Christmas Not Just Once a Year – Heinrich Böll

Page:   1   2   3   4   5   6   7   8   9   10   11   12

VI

In the meantime, the evening ceremonies at my uncle’s home have acquired an almost professional inflexibility: the family assembles at or around the tree. My aunt comes in, the candles are lit, the dwarfs begin to hammer, and the angel whispers “Peace, peace”; then a few carols are sung, cookies are nibbled, there is some casual conversation, and everyone retires with a yawn and a “Merry Christmas, everyone!”—at which point the young people turn to seasonal diversions while my kindly uncle and Aunt Milla go to bed. Candle smoke remains behind in the room, together with the mild aroma of heated fir branches and the spicy odor of Christmas cookies. The dwarfs, slightly phosphorescent, stand stiffly in the darkness, their arms raised menacingly, and the angel glows in its silvery robe, which is apparently also phosphorescent.

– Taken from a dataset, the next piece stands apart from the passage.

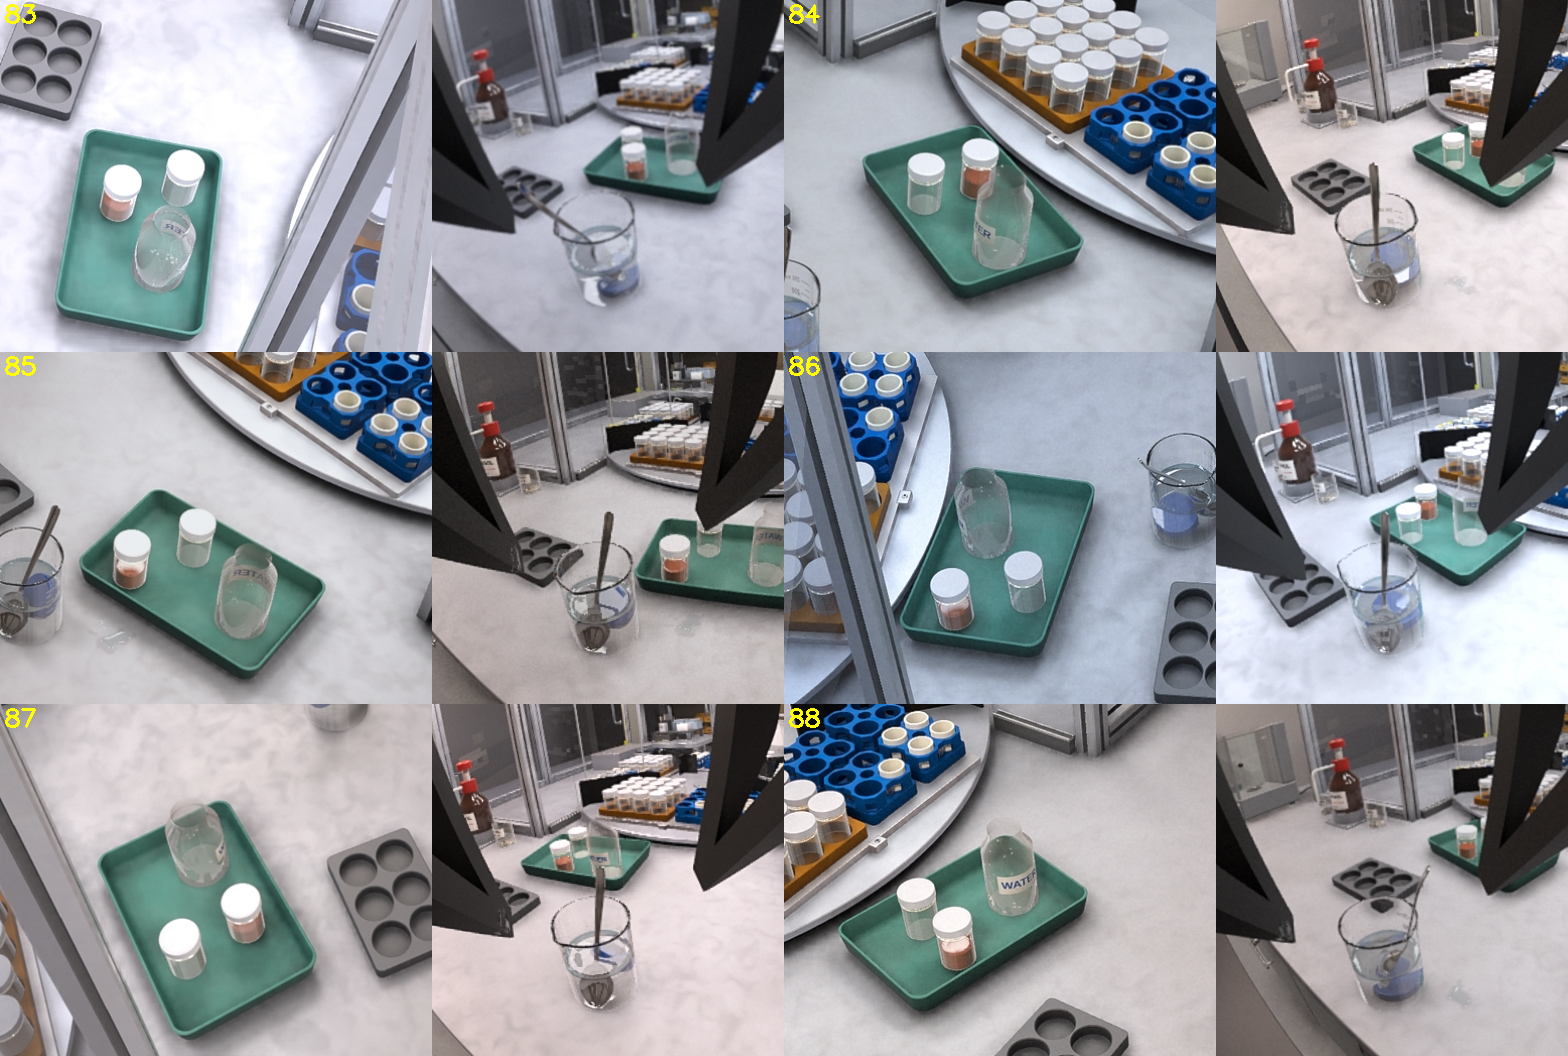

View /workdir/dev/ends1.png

It may be superfluous to remark that the whole family’s pleasure in the real Christmas festivities has been greatly diminished. We can, if we so wish, admire a traditional Christmas tree at any time in our uncle’s home—and it often happens, when we are sitting on the veranda on a summer evening, after the labors of the day, imbibing Uncle’s mild orange punch, that the tinkling of glass bells comes from within, and in the dusk the dwarfs are to be seen hammering away like nimble little devils, while the angel whispers “Peace,” and again, “Peace.” And we are still taken aback when, in the middle of summer, my uncle suddenly calls out to his children: “Light the tree, please, Mother will be here any minute.” At that point, usually right on time, the prelate arrives, a mild old gentleman whom we have all taken to our hearts because he plays his part so beautifully, assuming he even knows he is playing a part and which part. But never mind: he plays it, white-haired, smiling, and the patch of purple below his collar lends the last touch of refinement to his personality. And it is an unusual experience to hear, on warm summer nights, the anxious cry “The candle snuffer—quick, where’s the candle snuffer?” It has happened more than once that, during a violent thunderstorm, the dwarfs suddenly felt impelled, without the effect of heat, to raise their arms and swing them wildly, thus providing a kind of unscheduled concert, a fact that the family tried to explain, without much imagination, by the dry word “electricity.”

One not wholly inconsiderable aspect of this arrangement is the financial one. Even though, generally speaking, our family is not strapped for cash, such extraordinary expenditures upset all calculations. For, despite every precaution, the wear and tear on dwarfs, anvils, and hammers is, of course, enormous; and the sensitive mechanism enabling the angel to speak requires constant care and maintenance and must from time to time be replaced. Incidentally, I have meanwhile discovered the secret: the angel is connected by a cable to a microphone in the next room, and in front of the mike there is a constantly rotating phonograph record that whispers at intervals “Peace,” and again, “Peace.” All these items are especially costly in that they are designed for use on only a few days in the year but now have to stand up to hard wear all year round. I was amazed when my uncle told me one day that the dwarfs had actually to be renewed every three months and that a complete set cost no less than a hundred and twenty-eight marks. He had asked an engineer friend of his to reinforce them with a latex coating but without impairing the beauty of their sound. This attempt failed. The consumption of candles, spekulatius, and marzipan, the tree contract, medical bills, and the token of appreciation due every month to the prelate: all that, said my uncle, amounts to a daily average of eleven marks, not to mention the wear and tear on his nerves and other impairments to his health that were then beginning to make themselves felt. But that was in the fall, and these deleterious effects were ascribed to a certain autumnal sensitivity, a matter of quite common observation.